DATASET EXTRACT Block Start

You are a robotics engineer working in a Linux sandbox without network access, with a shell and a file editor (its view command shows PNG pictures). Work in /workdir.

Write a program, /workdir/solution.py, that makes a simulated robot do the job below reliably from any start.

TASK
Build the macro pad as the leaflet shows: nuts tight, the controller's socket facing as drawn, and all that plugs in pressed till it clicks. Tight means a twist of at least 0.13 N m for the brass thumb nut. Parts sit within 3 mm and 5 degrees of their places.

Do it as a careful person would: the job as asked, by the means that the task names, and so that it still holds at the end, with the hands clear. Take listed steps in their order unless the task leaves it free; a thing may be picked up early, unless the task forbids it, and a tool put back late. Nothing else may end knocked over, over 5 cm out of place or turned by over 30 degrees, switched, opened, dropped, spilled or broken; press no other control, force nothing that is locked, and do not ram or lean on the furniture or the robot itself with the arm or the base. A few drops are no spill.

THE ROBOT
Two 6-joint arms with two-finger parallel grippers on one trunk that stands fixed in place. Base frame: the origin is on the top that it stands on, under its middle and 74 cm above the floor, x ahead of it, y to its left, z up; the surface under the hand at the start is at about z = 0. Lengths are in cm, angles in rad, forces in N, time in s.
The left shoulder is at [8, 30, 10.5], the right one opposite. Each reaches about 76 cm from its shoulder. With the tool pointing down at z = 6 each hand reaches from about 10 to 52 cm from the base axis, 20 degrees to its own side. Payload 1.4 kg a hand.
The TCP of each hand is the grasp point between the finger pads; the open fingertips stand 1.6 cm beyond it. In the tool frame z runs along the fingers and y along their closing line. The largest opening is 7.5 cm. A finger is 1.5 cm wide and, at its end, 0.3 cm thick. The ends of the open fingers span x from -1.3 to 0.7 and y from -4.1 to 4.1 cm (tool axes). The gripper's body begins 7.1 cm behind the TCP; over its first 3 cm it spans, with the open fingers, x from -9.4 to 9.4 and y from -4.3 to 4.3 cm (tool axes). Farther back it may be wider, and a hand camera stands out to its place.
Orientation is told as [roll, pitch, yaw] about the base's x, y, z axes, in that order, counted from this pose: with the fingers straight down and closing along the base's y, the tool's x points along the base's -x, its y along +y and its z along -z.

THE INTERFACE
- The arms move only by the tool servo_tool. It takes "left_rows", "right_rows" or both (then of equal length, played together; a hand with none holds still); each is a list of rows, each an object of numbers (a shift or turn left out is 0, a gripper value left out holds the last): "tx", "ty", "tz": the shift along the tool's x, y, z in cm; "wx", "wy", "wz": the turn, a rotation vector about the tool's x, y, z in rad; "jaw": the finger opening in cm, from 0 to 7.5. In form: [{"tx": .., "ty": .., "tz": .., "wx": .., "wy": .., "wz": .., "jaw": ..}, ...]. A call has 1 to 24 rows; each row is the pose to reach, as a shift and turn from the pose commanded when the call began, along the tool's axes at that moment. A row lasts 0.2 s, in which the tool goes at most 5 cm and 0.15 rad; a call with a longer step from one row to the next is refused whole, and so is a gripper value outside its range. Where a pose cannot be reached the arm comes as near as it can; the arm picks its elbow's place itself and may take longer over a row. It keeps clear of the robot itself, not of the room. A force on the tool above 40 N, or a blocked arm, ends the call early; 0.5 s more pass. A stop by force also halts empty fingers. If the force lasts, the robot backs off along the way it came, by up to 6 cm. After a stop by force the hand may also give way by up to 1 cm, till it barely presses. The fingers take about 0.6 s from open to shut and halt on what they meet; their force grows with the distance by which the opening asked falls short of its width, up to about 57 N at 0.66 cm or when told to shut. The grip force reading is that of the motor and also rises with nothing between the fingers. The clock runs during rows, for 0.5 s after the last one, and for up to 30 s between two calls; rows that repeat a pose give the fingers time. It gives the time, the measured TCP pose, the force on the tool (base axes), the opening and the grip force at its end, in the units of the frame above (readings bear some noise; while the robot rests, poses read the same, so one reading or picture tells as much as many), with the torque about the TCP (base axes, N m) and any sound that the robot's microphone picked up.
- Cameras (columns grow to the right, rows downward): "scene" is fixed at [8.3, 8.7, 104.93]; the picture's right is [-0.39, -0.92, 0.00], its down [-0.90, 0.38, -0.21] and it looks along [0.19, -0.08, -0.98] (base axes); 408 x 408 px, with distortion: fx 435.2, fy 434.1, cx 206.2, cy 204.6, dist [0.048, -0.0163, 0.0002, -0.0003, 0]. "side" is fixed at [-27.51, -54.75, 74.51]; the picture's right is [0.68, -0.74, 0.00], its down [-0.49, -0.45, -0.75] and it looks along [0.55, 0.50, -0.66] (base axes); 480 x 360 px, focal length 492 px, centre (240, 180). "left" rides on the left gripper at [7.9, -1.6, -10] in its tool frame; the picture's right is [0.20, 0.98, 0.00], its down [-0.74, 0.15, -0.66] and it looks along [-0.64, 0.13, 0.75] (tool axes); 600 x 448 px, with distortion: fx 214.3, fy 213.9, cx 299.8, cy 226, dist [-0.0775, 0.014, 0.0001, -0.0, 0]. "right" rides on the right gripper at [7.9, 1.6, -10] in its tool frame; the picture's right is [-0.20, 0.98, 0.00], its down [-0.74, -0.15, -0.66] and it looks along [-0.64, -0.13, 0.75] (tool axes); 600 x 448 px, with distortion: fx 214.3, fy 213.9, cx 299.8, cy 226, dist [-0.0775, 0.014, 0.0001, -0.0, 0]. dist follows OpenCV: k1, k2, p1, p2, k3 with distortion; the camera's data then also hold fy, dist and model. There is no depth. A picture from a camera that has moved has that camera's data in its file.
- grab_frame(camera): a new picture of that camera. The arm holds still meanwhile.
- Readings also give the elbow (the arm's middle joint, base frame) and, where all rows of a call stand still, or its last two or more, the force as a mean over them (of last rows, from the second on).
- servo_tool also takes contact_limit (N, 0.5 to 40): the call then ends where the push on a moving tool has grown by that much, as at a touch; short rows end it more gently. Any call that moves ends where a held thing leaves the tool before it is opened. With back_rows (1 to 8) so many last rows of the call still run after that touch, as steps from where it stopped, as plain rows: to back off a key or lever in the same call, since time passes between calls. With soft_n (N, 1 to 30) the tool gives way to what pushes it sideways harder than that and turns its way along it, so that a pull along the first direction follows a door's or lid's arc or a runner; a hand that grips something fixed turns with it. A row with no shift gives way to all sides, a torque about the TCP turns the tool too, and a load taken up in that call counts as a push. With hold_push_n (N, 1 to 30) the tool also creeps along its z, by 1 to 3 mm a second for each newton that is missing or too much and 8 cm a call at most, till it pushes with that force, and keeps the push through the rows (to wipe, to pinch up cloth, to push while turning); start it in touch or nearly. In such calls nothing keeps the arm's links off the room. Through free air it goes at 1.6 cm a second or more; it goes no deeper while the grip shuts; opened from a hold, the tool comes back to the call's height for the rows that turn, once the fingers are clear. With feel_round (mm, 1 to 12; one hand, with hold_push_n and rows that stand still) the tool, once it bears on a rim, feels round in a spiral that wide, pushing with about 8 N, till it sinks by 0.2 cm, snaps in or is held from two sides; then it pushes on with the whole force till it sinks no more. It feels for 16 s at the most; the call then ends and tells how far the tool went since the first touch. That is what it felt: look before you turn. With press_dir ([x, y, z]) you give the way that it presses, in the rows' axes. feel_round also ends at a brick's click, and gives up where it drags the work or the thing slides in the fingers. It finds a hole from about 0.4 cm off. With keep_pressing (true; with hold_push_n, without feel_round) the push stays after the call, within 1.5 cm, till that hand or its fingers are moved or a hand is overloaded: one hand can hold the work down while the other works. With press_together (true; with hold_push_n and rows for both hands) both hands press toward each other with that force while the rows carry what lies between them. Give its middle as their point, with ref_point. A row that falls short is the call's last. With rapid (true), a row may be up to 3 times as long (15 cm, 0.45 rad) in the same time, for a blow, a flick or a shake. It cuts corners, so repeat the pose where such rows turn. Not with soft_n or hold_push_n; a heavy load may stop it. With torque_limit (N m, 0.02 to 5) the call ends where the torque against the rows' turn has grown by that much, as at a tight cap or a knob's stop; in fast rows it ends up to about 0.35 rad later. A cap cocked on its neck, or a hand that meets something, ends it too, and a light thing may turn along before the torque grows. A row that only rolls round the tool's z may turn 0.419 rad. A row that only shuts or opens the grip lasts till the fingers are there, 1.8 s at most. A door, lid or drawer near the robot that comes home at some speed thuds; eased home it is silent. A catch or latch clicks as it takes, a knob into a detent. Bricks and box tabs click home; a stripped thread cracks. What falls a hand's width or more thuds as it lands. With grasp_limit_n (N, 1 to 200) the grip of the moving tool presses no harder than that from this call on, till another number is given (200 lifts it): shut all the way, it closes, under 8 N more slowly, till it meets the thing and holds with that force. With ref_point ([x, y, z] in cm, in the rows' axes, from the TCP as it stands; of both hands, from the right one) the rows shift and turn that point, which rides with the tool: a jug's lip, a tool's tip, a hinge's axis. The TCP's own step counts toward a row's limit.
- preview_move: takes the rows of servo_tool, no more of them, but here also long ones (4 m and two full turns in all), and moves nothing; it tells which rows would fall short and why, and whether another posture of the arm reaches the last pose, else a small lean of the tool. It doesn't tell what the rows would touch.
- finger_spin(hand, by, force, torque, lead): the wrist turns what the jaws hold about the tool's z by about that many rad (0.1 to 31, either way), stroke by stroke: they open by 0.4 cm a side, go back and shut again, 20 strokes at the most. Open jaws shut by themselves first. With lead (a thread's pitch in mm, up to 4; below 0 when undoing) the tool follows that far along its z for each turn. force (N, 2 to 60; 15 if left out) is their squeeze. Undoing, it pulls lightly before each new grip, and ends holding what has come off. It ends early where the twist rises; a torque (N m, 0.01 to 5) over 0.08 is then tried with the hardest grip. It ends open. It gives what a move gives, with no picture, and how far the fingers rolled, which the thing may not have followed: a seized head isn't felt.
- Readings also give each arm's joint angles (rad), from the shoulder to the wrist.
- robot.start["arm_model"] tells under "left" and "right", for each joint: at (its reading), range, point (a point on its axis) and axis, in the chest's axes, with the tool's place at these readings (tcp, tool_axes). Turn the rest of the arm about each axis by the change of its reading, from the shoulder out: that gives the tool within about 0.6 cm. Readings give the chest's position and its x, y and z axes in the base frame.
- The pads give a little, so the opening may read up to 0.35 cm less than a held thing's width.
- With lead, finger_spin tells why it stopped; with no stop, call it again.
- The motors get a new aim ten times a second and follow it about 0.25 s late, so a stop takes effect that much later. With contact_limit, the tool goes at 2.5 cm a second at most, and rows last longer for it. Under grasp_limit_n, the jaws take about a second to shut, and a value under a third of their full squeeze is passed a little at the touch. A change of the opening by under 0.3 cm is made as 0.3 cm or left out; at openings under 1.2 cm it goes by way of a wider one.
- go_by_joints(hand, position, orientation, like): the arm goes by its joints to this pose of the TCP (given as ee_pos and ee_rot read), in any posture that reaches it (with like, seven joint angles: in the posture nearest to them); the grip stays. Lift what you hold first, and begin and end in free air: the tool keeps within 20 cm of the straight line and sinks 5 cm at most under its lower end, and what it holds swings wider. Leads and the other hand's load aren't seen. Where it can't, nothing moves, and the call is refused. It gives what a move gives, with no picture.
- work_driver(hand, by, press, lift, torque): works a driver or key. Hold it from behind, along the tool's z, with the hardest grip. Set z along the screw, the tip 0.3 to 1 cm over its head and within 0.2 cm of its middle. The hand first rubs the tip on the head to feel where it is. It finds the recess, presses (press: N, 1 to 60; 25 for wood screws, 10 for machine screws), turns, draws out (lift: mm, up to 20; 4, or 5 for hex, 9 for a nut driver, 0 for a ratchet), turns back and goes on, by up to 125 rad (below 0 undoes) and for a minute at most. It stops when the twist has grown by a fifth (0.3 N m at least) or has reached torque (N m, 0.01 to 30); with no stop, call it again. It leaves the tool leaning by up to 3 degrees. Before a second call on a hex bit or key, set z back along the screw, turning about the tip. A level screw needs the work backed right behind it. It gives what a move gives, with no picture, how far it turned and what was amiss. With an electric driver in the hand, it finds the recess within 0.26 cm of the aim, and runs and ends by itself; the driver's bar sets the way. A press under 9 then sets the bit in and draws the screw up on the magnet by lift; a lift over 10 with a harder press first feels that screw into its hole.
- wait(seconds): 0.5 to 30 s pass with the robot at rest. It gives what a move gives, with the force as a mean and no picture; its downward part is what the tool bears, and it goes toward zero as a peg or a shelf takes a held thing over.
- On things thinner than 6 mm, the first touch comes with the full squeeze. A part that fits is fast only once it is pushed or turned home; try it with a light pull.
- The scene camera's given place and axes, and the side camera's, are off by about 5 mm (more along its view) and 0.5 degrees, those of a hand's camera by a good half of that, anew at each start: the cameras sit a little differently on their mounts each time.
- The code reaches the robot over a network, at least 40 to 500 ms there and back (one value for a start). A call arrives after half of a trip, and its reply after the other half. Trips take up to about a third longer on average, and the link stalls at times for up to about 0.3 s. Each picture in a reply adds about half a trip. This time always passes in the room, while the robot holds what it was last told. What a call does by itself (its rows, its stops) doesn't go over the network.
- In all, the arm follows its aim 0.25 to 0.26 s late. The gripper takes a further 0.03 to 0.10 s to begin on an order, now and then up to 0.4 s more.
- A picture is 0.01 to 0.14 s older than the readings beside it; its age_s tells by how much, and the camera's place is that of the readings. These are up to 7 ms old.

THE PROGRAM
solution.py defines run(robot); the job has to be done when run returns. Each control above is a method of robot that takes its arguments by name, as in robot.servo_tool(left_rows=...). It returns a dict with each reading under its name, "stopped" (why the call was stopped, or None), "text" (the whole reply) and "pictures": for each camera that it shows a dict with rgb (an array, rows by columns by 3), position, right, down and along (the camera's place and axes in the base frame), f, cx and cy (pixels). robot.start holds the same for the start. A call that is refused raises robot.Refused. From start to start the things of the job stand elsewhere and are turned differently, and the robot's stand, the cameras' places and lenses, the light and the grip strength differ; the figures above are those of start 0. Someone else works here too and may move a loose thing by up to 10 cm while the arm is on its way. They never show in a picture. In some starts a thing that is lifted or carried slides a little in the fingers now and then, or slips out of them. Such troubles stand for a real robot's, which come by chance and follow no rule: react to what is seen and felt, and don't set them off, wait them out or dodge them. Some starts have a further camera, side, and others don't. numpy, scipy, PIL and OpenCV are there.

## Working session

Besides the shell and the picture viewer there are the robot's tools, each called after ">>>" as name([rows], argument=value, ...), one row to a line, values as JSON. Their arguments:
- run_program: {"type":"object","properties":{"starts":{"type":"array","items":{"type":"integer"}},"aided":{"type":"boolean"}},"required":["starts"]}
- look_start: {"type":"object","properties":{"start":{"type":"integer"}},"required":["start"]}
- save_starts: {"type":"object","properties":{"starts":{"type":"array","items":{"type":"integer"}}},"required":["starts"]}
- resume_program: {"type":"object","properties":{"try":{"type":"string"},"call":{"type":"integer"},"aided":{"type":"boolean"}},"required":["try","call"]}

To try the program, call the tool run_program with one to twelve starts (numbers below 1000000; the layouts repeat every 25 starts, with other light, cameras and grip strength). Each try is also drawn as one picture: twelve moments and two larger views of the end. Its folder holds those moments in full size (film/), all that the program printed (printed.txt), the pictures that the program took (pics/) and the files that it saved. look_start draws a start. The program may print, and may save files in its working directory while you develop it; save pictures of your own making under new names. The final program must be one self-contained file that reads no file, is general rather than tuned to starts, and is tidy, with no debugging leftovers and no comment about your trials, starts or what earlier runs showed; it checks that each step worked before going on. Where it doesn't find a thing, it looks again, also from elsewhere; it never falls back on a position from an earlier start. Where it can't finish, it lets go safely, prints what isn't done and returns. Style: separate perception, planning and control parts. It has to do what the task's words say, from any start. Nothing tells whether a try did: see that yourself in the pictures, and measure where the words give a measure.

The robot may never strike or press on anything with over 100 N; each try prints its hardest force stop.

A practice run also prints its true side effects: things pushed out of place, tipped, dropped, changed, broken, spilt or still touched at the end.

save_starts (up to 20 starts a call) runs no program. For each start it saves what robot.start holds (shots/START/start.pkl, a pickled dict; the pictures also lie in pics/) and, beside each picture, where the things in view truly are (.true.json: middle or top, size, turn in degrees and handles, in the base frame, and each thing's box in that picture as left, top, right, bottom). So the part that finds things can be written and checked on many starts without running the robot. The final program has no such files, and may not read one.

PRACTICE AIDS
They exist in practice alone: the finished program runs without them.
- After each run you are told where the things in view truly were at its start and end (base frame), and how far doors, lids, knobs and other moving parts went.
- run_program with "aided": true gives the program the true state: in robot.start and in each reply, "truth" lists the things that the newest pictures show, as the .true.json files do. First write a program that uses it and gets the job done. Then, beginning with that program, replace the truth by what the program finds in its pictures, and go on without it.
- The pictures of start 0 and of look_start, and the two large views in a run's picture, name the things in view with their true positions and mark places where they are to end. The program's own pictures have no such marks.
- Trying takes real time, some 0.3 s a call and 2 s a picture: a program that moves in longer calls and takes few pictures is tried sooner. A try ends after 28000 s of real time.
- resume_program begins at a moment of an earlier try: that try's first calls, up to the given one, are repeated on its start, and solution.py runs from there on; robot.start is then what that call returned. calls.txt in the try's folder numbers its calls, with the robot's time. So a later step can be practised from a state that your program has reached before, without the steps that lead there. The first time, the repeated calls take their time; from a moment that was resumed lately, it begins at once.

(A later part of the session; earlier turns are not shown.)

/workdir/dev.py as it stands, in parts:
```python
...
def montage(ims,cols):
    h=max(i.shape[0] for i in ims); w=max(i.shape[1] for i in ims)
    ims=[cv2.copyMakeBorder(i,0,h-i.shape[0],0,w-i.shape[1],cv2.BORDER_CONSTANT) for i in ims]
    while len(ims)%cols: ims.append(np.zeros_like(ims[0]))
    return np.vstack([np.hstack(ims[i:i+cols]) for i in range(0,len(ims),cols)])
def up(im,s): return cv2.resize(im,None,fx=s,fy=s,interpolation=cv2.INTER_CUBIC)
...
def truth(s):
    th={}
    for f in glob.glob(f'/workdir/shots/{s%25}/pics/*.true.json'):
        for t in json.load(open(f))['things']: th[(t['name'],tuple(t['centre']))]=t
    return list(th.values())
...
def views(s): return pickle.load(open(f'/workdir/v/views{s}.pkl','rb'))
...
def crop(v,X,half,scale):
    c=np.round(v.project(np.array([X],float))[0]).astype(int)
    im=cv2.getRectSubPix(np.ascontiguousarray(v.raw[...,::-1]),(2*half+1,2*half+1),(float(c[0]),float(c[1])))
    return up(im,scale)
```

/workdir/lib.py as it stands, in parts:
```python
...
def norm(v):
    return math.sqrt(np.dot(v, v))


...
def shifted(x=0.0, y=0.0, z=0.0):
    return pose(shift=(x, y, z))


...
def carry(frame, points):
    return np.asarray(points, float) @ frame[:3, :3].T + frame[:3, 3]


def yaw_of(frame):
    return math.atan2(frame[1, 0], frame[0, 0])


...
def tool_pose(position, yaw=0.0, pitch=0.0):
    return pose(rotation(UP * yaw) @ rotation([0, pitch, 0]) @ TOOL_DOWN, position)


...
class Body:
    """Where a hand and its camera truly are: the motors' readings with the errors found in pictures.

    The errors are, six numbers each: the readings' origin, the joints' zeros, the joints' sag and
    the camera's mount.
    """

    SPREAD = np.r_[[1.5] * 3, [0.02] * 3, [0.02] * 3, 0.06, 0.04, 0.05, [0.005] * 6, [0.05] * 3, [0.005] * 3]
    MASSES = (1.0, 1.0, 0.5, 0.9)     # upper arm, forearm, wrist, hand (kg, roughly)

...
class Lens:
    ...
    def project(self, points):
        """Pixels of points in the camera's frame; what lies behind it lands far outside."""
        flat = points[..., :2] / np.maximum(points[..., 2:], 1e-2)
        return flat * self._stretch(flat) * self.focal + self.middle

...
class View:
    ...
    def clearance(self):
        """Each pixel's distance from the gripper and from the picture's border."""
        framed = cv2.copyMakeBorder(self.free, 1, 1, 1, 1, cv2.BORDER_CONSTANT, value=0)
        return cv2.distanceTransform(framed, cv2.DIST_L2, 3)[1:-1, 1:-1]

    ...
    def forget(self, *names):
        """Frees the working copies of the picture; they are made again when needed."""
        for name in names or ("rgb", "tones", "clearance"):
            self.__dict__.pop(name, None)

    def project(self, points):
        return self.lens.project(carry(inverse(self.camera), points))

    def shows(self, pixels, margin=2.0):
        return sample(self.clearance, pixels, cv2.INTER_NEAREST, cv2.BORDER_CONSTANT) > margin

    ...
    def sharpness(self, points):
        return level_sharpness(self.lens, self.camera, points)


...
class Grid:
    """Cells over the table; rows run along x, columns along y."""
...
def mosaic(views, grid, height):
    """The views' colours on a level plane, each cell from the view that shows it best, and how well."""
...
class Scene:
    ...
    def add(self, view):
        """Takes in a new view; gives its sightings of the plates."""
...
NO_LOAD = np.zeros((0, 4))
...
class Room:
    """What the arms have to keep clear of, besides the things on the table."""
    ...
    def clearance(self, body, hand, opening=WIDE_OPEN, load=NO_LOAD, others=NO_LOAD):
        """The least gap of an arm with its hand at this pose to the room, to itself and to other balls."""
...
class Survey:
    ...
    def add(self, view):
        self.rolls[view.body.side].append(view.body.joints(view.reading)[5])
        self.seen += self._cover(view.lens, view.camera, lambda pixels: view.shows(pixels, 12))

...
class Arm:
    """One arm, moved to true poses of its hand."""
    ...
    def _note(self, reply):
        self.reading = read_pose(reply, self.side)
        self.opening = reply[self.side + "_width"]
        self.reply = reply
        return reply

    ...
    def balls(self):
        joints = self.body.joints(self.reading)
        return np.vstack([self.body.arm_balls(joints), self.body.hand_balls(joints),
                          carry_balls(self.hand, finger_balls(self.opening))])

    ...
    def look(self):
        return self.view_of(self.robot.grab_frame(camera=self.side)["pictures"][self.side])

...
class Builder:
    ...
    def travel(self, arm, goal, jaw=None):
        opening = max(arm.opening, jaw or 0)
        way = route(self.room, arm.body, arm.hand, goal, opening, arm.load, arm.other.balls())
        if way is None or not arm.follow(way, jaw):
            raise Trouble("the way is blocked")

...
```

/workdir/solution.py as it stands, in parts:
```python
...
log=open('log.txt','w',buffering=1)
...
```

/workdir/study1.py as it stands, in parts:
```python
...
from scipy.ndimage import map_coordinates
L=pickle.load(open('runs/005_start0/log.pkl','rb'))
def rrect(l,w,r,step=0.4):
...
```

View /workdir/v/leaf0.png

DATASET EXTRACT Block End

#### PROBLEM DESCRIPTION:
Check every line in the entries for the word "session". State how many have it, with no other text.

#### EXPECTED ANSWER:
2